A reportagem questionou a empresa, que enviou nota afirmando não ter tido conhecimento dos fatos. “Esclarecemos que não pactuamos com qualquer tipo de mão de obra irregular, e a nossa política só permite parceiros que atuam de acordo com a legislação trabalhista, a partir de um protocolo de consultas. Nesse sentido, não firmamos, nem renovamos parcerias, ainda que eventuais ou indiretas, com quem não cumpra esta legislação”.
Histórico de violações
A cadeia produtiva da laranja tem registrado uma série de violações trabalhistas e de direitos humanos nos últimos anos. Em abril, a Repórter Brasil revelou que um grupo de 13 trabalhadores briga na Justiça contra a gigante do setor de laranja Sucocitrico Cutrale e um produtor rural, alegando terem sido submetidos a condições análogas à escravidão em fazendas no interior paulista.

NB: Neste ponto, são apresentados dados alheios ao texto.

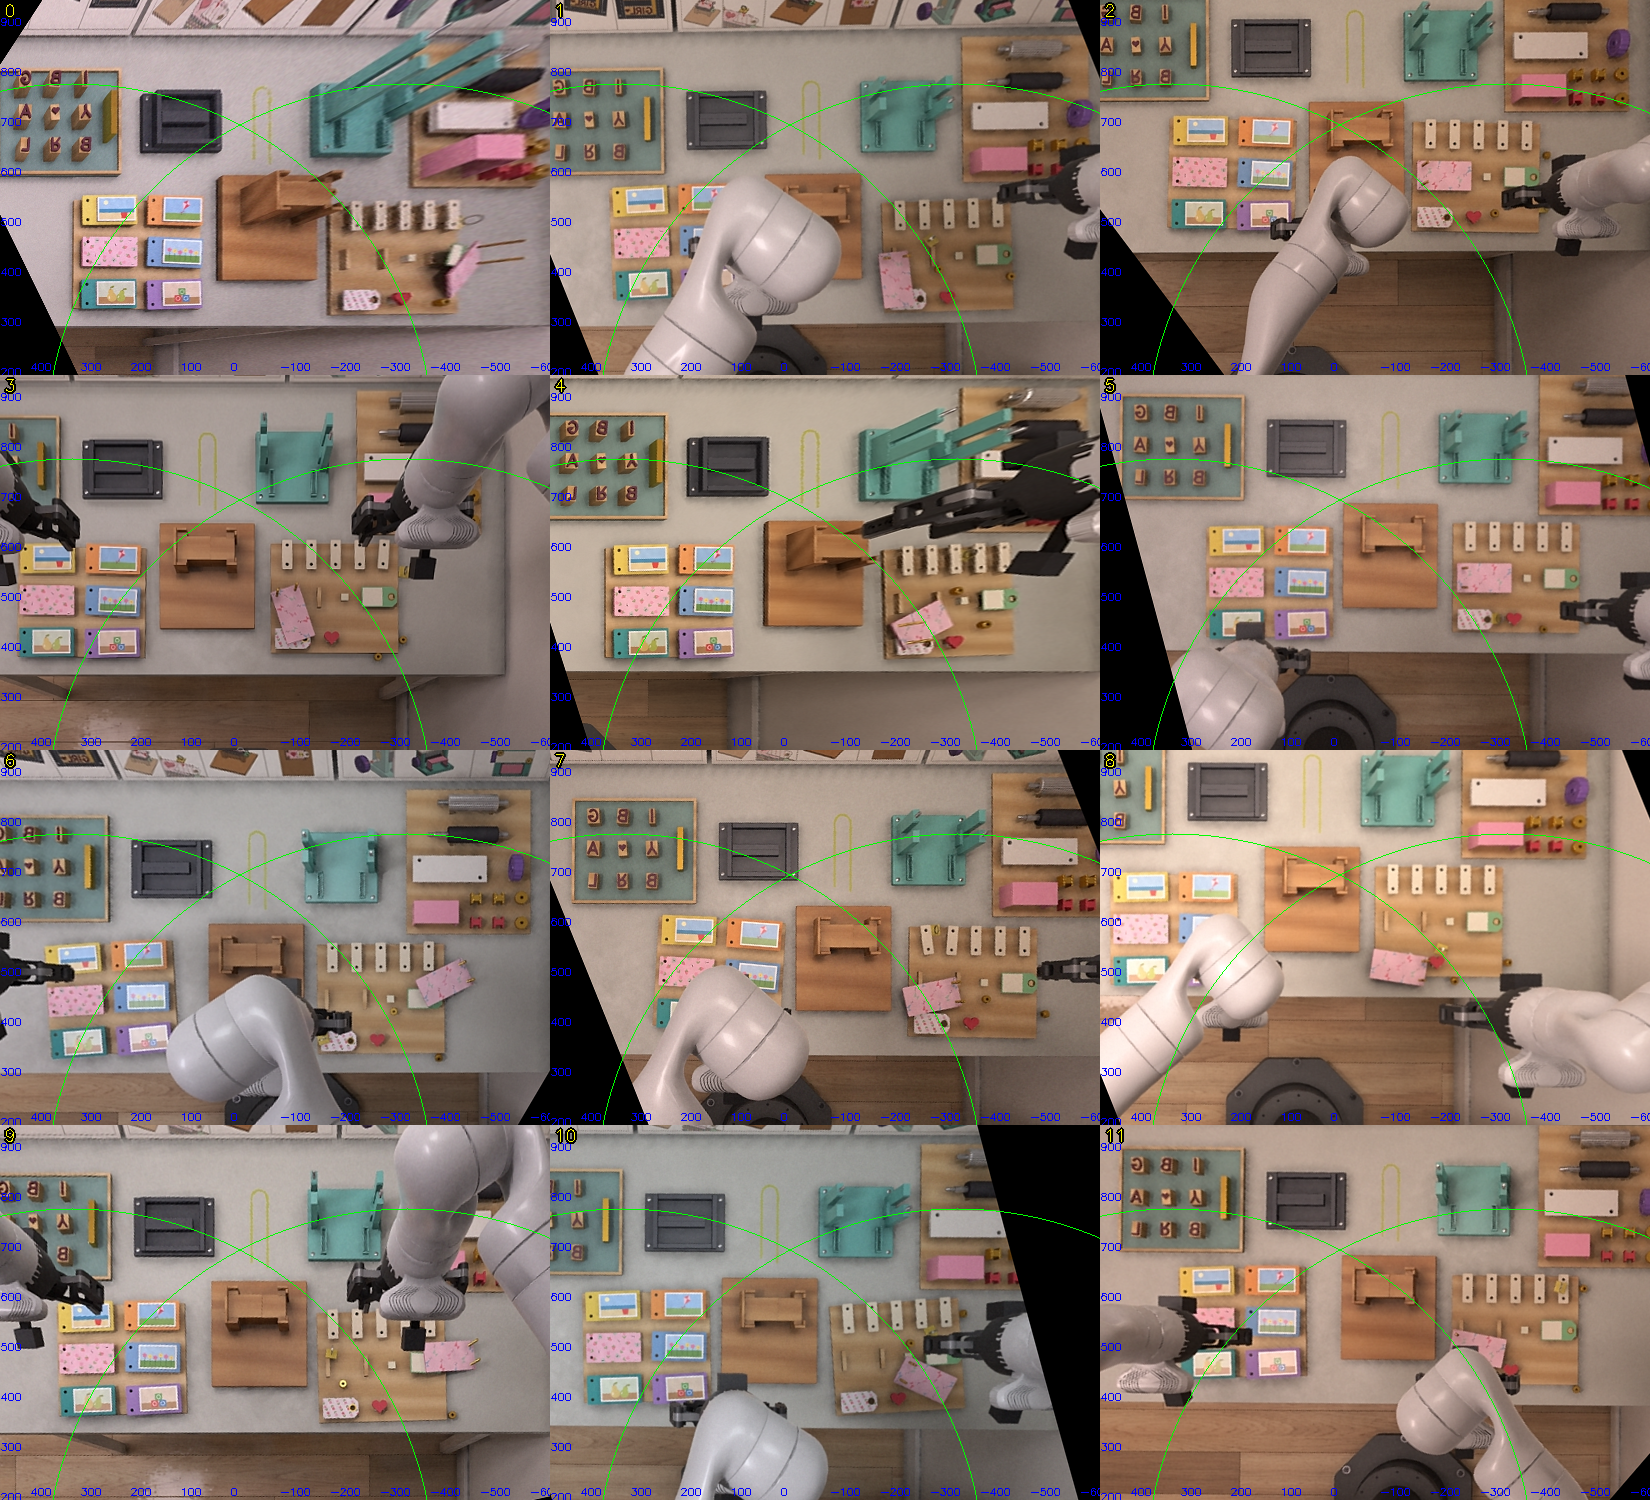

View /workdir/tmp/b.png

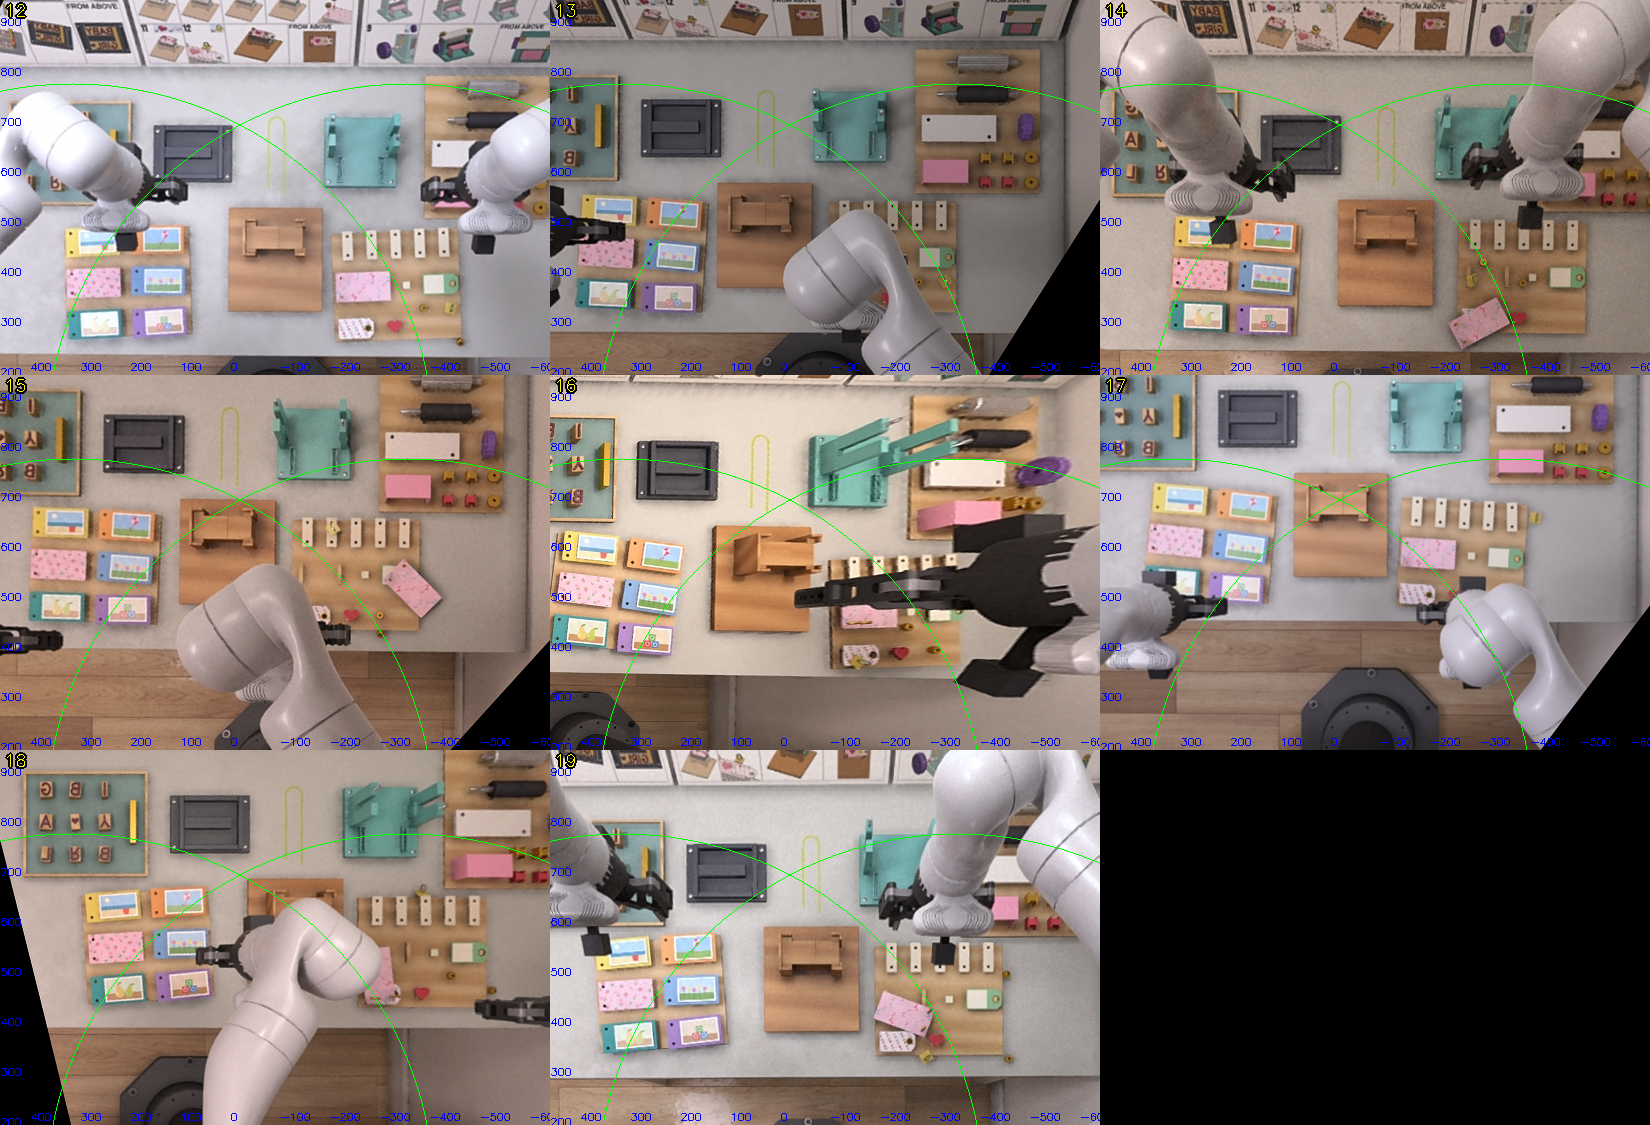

À época, a empresa, que é uma das principais produtoras de suco concentrado de laranja do mundo, afirmou que seus contratos de compra de fruta “possuem cláusulas claras sobre a necessidade de cumprimento da legislação trabalhista brasileira”.
Em novembro de 2021, meses antes deste caso vir à tona, a Cutrale se envolveu em outra violação de direitos. Trabalhadores safristas ouvidos pela Repórter Brasil acusaram a empresa de demitir grávidas, extinguir vale-alimentação e não fornecer EPIs em quantidade suficiente. Tudo isso durante o período da pandemia de covid-19.
Dados da Subsecretaria de Inspeção do Trabalho (SIT) mostram que 57 trabalhadores foram resgatados de condições análogas à escravidão no cultivo de laranja em 2021 – o maior número desde o início das operações de fiscalização no setor, em 2008.
Apesar das ações de combate ao trabalho escravo no Brasil terem começado em 1995, somente 25 estabelecimentos ligados ao cultivo da fruta foram fiscalizados no país. No café, em comparação, foram 276 fazendas fiscalizadas e 3.230 trabalhadores resgatados entre 1996 a 2021, também segundo dados da SIT.